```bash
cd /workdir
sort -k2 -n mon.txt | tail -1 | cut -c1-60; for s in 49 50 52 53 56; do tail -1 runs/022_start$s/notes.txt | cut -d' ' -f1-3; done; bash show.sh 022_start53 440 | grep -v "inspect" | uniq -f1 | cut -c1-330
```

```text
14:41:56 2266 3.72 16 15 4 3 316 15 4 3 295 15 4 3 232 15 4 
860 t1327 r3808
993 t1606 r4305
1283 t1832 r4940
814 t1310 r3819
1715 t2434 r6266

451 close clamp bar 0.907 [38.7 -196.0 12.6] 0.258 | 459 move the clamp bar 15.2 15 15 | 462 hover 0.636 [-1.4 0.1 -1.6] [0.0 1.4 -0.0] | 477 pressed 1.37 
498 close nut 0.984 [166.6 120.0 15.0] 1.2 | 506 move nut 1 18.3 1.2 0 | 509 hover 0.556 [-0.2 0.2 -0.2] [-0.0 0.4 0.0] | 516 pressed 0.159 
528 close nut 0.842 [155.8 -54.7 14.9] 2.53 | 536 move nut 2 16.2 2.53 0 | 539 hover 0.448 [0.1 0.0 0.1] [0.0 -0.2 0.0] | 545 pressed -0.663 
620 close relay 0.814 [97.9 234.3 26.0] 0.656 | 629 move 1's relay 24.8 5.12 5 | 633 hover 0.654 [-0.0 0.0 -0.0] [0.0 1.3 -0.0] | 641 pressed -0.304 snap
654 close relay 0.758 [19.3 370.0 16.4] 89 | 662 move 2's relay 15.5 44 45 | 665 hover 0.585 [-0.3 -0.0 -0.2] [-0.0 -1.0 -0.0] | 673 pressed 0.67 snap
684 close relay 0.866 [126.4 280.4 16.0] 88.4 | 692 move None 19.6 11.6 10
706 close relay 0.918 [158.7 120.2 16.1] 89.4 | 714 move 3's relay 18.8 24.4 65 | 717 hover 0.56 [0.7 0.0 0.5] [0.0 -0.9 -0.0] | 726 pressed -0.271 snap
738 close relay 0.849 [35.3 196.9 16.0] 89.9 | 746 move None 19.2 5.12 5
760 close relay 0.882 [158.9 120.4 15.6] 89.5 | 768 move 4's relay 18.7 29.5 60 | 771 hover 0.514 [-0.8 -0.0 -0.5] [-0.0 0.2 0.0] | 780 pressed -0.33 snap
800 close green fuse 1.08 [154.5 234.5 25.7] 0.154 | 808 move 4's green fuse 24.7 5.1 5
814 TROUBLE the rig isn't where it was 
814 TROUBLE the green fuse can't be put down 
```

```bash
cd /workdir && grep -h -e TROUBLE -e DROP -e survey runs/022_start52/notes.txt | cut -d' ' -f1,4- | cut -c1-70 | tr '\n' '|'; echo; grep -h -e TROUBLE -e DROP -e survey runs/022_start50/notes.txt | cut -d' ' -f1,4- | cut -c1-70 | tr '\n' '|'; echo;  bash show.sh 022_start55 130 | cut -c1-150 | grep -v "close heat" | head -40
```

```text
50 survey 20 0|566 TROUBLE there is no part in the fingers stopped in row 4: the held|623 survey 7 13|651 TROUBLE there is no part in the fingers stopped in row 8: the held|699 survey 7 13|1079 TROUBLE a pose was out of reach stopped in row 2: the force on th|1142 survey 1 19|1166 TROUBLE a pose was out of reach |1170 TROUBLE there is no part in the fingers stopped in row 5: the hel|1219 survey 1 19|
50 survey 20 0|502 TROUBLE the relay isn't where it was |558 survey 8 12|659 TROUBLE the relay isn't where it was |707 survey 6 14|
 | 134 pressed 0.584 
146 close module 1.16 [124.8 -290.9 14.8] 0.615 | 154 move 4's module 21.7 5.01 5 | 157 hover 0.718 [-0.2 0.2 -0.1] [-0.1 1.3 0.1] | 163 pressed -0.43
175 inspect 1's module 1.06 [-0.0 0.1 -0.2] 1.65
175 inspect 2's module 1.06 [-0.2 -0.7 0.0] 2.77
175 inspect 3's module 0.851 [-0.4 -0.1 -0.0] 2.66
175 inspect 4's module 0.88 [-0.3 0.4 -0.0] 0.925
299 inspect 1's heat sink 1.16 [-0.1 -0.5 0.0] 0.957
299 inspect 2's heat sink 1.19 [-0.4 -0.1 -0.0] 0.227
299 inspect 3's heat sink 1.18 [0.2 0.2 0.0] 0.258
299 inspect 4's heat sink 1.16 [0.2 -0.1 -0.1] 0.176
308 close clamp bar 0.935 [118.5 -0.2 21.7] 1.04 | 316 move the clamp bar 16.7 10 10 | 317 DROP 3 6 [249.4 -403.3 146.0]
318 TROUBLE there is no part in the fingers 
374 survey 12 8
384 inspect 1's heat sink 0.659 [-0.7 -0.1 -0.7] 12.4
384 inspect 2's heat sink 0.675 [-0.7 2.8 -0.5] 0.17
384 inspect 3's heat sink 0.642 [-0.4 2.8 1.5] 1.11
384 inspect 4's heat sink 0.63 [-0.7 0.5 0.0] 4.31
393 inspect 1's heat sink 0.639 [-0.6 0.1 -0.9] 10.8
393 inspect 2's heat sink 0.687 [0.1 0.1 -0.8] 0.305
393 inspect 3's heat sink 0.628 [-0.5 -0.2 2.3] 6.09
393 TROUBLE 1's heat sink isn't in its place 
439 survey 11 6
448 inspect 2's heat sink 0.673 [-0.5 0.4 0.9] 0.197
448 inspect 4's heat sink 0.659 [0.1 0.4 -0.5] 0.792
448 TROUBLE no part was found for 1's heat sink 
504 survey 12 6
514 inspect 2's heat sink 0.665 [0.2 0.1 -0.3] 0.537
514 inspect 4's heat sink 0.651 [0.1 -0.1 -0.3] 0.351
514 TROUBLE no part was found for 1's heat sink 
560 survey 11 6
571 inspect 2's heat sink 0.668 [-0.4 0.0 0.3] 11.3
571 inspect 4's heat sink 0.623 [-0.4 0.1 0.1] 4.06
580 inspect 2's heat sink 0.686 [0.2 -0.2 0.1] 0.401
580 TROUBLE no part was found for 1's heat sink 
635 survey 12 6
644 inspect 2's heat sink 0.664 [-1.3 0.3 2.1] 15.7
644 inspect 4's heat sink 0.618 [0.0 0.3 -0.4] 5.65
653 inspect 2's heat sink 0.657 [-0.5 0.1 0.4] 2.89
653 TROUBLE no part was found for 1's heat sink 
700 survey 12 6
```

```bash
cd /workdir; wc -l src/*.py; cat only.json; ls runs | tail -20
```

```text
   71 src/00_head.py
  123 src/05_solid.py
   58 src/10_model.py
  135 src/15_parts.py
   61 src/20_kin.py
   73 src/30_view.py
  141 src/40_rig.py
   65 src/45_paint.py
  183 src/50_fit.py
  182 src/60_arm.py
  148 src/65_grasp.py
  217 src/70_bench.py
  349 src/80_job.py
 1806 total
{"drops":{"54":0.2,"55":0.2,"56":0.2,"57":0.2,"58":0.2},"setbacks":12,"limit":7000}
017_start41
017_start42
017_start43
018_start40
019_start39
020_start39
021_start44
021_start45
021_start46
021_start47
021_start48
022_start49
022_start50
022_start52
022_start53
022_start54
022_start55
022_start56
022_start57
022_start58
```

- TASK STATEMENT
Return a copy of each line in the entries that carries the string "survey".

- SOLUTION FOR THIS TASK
cd /workdir && grep -h -e TROUBLE -e DROP -e survey runs/022_start52/notes.txt | cut -d' ' -f1,4- | cut -c1-70 | tr '\n' '|'; echo; grep -h -e TROUBLE -e DROP -e survey runs/022_start50/notes.txt | cut -d' ' -f1,4- | cut -c1-70 | tr '\n' '|'; echo;  bash show.sh 022_start55 130 | cut -c1-150 | grep -v "close heat" | head -40
50 survey 20 0|566 TROUBLE there is no part in the fingers stopped in row 4: the held|623 survey 7 13|651 TROUBLE there is no part in the fingers stopped in row 8: the held|699 survey 7 13|1079 TROUBLE a pose was out of reach stopped in row 2: the force on th|1142 survey 1 19|1166 TROUBLE a pose was out of reach |1170 TROUBLE there is no part in the fingers stopped in row 5: the hel|1219 survey 1 19|
50 survey 20 0|502 TROUBLE the relay isn't where it was |558 survey 8 12|659 TROUBLE the relay isn't where it was |707 survey 6 14|
374 survey 12 8
439 survey 11 6
504 survey 12 6
560 survey 11 6
635 survey 12 6
700 survey 12 6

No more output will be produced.